— Вы куда, шеф?
Он вздрогнул. И, не оборачиваясь в мою сторону, мгновенно перевоплотился в ловца кузнечиков: сложил ладошку узенькой лодочкой и всем телом рухнул на воображаемое насекомое.
— Ладно, ладно, товарищ Марсо, заворачивайте из зоны.
Он покорно поднялся с земли, повернулся и пошел в противоположную от озера сторону.
Над озером возвышалось деревянное четырехметровое сооружение. Там механики устанавливали камеру. Я двинулся по доскам к месту съемок, когда вдруг меня догнали взволнованная Люба:
— Нине плохо!
Я побежал к автобусу. По дороге встретил еще одного «пластуна» и, уже не выдержав, наорал на него так, что он рванул куда-то в район заливных лугов.
Влетел в автобус:
— Ну как?
— Ничего, прошло, — ответила Нина, вытирая слезы и слабо улыбаясь.
— Может быть, отменить съемку? — спросил я.
— Нет, нет, — решительно произнесла Нина и поднялась с сиденья.
На ней был длинный халат. Волосы распущены.
Мы шли с ней по узким доскам к деревянному сооружению, похожему на эшафот. Я поддерживал ее за локоть и чувствовал, как вся она дрожала мелкой дрожью… И все-таки шла. Потом я передал ее Любе. Вместе они пошли дальше и скрылись в кустах.
— Вася, подбрось дымку! — крикнул второй оператор.
Вскоре озеро заволокло дымом.
— Ну что? — спросил голос Вадима сверху.
— Сейчас, — ответил я, охваченный внезапной паникой, школярским безотчетным страхом и еще бог знает чем.
За спиной у меня кто-то тяжело засопел. Оглянулся, а это тень моя — Исидор Щечкин.
— Вы почему здесь, Щечкин?
— На правах первооткрывателя, Колумба, так сказать.
— Немедленно уйдите.
Он сделал вид, что не слышит.
— Ну, как у вас вчера? — спросил он и уже совсем понимающе протянул: — А-а!.. Вкус еще никогда не изменял Щечкину. Никогда!
— Немедленно уйдите! — закричал я.
— Понимаю вас, — ядовито произнес он. — Вам ведь уже кажется, что вы единственный ее, так сказать, обладатель и душеприказчик. Но есть и другие! Да-с!
Гордый в своем нелепом соперничестве, он удалился.
— Внимание! Приготовились!.. Нина!!!
— Нина!!! — повторило эхо.
Поправляя на ходу волосы, она вышла из кустов и направилась к озеру.
— Камера!
— Есть камера!
Она шла. Это первая женщина земли ступала по мокрой траве. Тысячелетия разделяли нас. Языческий хор гремел у меня над башкой. И были мы муравьями, кузнечиками, а она… женщиной, началом начал.
Где-то в районе камышей появилась чья-то нелепая голова в подводной маске и, громко фыркнув, снова ушла под воду.
— Объектив триста! — рычал первый оператор на второго. — Живее!..

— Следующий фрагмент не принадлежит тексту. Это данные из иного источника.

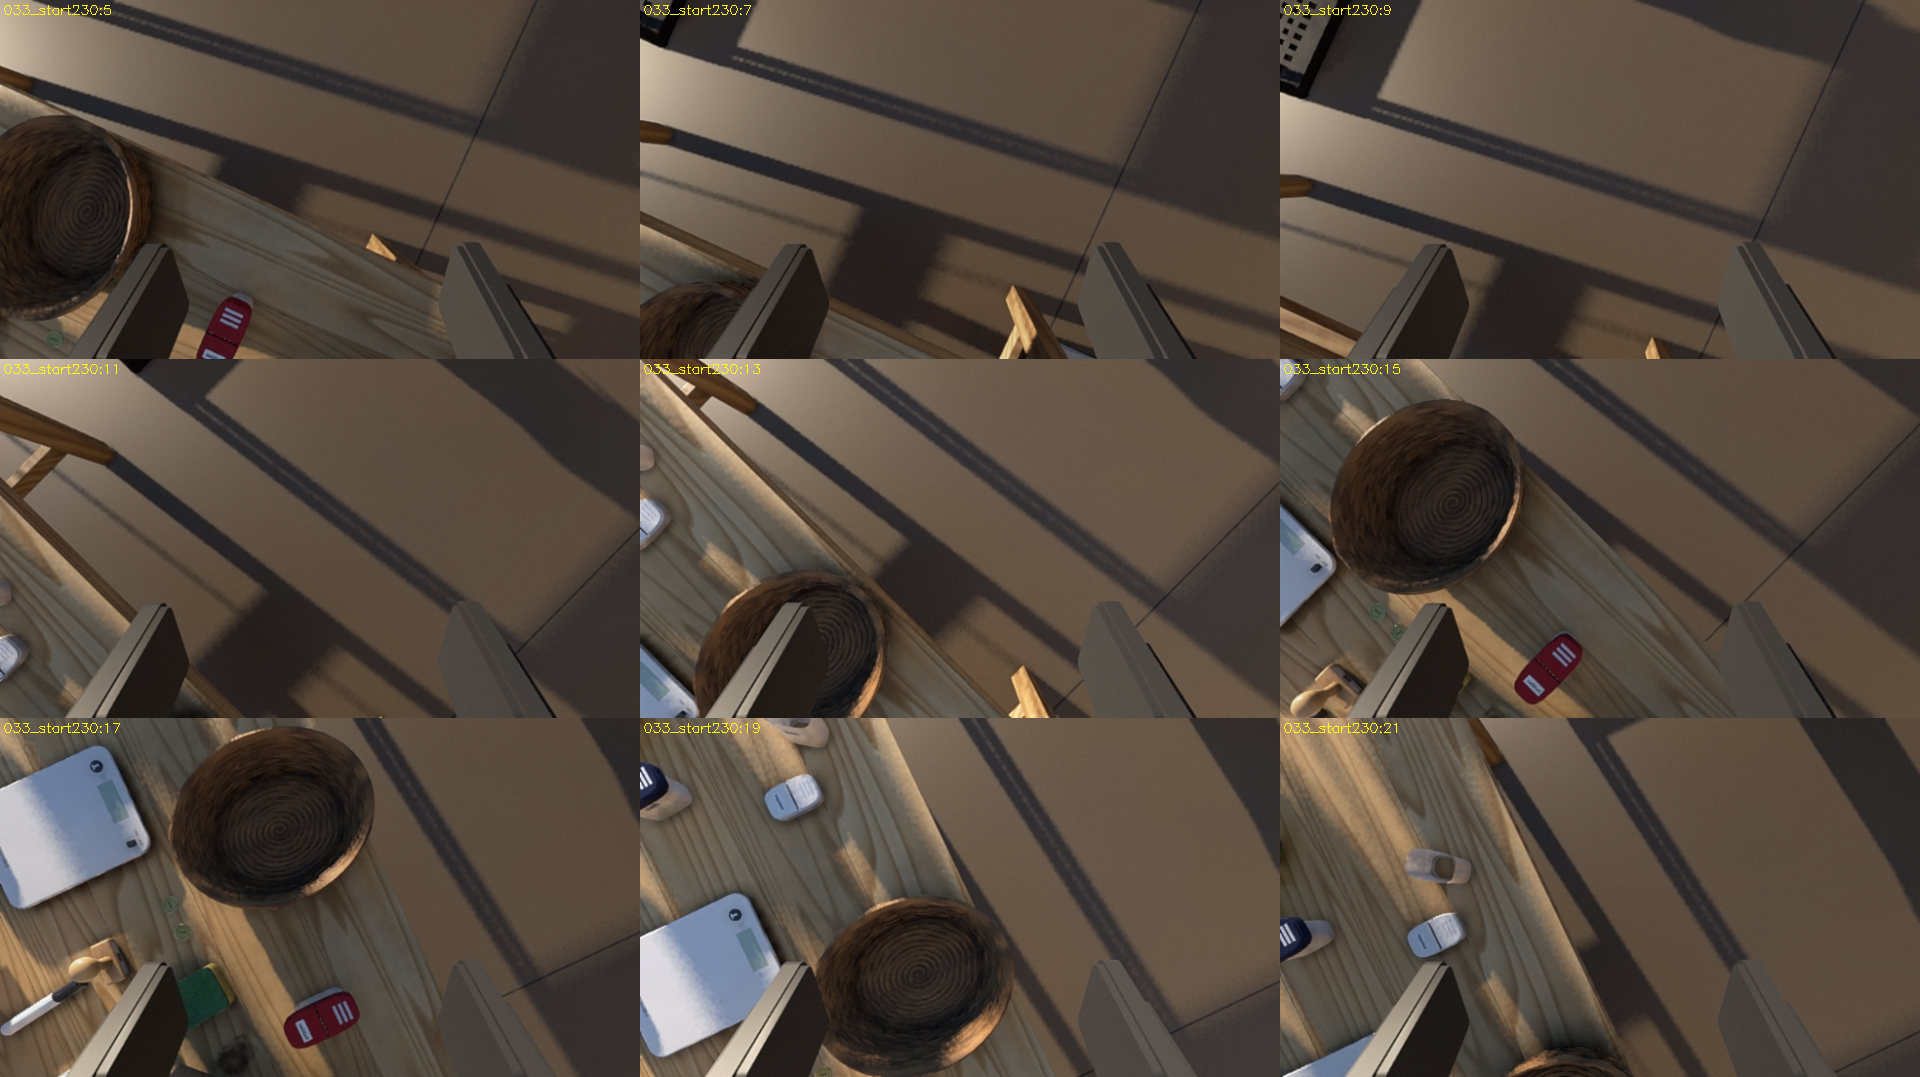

Ночью приснился экзамен по химии. В школе я был посредственным учеником. И сколько я ни помню себя — то я кому-то совал шпаргалки, то мне совали. Больше же всего боялся химии. И вот этот экзамен. Стою у доски рядом с Вовкой Изюмовым, сую ему в руку шпаргалку, а он не берет. Причем стараюсь не глядеть в его сторону, сую вслепую, как будто это делает мои манипуляции менее заметными. А Вовка то ли не понимает, чего я от него Хочу, То ли боится, но не берет — и все. И уже почти насильно, с каким-то отчаянием я пытаюсь засунуть ему шпаргалку в карман. Завязывается борьба. Я весь в испарине. Все уже давно, включая учеников и комиссию, наблюдают за этой борьбой. Непонятно только, почему они не пресекают этого безобразия. И карман у Вовки какой-то дикий. Зашил он его, что ли?.. Да нет, кажется, вообще нет никакого кармана. Я набираюсь смелости и поворачиваю голову в сторону Вовки. А там не Вовка, а Нина! В русалочьем наряде. Нина улыбается мне, но, как и Вовка, шпаргалку не берет. В руке у нее мел, она пишет на доске. Крошки от мела сыпятся на пол, на голые ее ноги. Комиссия шепчется, и я слышу, как завуч произносит заветное свое слово: «Исключить!»